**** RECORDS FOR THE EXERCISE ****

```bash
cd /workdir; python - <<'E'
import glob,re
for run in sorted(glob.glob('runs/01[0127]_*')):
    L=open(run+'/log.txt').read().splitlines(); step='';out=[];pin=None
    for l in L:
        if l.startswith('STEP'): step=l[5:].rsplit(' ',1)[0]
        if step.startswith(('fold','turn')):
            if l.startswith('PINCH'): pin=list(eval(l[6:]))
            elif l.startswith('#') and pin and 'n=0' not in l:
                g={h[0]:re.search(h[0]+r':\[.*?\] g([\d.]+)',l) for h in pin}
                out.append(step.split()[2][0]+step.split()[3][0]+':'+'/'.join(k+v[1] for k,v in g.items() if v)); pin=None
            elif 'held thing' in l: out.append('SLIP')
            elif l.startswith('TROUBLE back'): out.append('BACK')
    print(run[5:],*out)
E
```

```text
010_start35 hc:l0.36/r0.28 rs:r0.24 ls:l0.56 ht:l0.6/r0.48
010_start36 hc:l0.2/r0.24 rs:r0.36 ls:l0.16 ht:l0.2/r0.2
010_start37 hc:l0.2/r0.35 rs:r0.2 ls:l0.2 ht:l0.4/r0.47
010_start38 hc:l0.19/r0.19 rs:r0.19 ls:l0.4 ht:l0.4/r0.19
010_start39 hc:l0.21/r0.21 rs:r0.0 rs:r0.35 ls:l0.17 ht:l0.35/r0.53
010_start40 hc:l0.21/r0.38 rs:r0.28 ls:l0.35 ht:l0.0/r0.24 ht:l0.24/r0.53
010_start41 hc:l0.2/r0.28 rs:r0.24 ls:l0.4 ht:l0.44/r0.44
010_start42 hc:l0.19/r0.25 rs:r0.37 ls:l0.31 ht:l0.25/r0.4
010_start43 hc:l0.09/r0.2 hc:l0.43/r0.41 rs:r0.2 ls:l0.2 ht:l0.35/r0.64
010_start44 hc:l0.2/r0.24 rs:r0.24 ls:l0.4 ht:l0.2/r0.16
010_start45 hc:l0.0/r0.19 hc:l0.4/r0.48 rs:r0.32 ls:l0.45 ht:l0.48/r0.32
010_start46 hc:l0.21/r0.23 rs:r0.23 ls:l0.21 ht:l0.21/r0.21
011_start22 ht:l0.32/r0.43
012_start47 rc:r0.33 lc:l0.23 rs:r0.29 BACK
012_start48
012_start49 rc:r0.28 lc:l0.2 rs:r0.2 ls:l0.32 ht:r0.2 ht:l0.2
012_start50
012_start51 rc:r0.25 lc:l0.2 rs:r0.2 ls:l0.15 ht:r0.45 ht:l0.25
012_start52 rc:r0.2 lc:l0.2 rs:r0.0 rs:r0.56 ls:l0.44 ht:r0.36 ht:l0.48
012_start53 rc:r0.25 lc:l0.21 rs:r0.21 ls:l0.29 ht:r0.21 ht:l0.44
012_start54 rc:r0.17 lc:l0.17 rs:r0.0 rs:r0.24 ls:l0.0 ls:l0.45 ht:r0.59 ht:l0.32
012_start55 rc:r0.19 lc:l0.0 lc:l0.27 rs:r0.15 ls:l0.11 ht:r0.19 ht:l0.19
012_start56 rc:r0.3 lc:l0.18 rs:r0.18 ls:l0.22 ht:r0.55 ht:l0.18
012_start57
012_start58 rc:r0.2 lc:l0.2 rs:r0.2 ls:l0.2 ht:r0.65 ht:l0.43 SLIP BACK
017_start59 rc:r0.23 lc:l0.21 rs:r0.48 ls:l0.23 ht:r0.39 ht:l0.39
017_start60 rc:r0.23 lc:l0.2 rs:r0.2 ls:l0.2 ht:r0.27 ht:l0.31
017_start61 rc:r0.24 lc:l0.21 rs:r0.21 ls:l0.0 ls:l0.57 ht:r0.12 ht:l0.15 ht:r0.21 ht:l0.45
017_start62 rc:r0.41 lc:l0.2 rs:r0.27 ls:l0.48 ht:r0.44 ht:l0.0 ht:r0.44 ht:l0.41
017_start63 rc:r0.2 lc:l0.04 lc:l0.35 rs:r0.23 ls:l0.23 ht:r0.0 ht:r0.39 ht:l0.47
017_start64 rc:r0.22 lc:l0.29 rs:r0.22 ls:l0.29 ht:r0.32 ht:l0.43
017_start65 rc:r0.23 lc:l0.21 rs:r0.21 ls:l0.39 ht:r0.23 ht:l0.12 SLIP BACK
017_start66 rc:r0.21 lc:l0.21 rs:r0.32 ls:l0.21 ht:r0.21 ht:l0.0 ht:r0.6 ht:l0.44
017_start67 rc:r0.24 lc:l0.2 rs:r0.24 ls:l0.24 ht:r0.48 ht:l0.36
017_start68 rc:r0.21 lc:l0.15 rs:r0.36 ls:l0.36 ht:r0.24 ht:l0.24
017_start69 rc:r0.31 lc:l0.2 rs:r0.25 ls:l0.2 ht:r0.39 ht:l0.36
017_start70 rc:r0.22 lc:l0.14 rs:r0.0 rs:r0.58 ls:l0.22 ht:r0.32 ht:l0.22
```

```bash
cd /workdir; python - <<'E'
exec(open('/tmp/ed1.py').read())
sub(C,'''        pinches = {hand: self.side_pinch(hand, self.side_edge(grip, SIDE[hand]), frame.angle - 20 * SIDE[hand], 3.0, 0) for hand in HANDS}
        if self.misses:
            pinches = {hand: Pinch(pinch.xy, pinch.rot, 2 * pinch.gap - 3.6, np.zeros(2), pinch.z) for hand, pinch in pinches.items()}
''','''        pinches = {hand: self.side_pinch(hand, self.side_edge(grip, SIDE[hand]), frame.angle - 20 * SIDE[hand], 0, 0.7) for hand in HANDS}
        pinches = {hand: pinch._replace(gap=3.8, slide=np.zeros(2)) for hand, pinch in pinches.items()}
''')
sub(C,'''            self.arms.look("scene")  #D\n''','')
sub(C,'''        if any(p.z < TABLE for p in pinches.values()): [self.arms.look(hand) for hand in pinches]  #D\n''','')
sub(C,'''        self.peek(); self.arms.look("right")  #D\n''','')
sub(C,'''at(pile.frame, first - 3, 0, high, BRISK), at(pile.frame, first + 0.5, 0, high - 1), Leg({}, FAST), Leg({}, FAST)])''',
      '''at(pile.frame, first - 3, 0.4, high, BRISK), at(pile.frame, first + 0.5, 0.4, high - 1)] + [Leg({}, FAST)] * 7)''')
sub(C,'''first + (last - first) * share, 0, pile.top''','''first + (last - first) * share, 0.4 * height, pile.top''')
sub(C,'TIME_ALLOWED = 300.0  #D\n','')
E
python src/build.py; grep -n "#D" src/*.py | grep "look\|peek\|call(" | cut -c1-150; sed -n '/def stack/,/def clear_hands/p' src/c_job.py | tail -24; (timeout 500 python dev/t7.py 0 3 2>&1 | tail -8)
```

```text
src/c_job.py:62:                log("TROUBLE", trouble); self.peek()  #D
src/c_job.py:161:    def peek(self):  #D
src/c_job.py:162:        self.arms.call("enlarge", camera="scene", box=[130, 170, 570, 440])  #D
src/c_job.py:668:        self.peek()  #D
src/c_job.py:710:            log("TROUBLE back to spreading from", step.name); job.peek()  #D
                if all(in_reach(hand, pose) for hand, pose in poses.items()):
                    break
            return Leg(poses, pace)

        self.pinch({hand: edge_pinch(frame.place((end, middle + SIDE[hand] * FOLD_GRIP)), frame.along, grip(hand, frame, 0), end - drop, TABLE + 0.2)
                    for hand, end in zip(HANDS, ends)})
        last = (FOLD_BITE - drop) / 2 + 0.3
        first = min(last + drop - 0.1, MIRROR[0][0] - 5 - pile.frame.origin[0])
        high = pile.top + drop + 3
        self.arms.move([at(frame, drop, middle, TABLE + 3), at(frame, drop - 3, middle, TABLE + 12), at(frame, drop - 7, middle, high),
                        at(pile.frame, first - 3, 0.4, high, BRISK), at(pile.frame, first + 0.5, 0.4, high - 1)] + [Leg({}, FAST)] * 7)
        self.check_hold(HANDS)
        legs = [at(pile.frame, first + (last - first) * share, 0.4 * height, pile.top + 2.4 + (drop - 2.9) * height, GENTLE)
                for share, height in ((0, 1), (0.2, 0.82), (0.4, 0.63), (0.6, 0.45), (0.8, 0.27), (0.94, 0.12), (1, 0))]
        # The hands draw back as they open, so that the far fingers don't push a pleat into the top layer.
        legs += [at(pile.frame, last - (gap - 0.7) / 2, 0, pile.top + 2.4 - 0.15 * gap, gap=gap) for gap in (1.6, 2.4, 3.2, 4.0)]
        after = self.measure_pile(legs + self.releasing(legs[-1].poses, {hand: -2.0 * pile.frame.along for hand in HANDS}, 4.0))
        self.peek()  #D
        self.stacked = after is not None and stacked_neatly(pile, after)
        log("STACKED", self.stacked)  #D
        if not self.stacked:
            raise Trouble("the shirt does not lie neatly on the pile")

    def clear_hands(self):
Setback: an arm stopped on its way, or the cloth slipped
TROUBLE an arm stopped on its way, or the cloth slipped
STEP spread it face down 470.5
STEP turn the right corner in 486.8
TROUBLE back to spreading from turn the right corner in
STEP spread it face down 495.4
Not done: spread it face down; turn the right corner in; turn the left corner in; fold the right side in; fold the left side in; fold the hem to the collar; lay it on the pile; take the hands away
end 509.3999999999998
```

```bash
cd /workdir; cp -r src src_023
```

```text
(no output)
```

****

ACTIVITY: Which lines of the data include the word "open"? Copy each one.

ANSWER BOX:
    L=open(run+'/log.txt').read().splitlines(); step='';out=[];pin=None
exec(open('/tmp/ed1.py').read())
        # The hands draw back as they open, so that the far fingers don't push a pleat into the top layer.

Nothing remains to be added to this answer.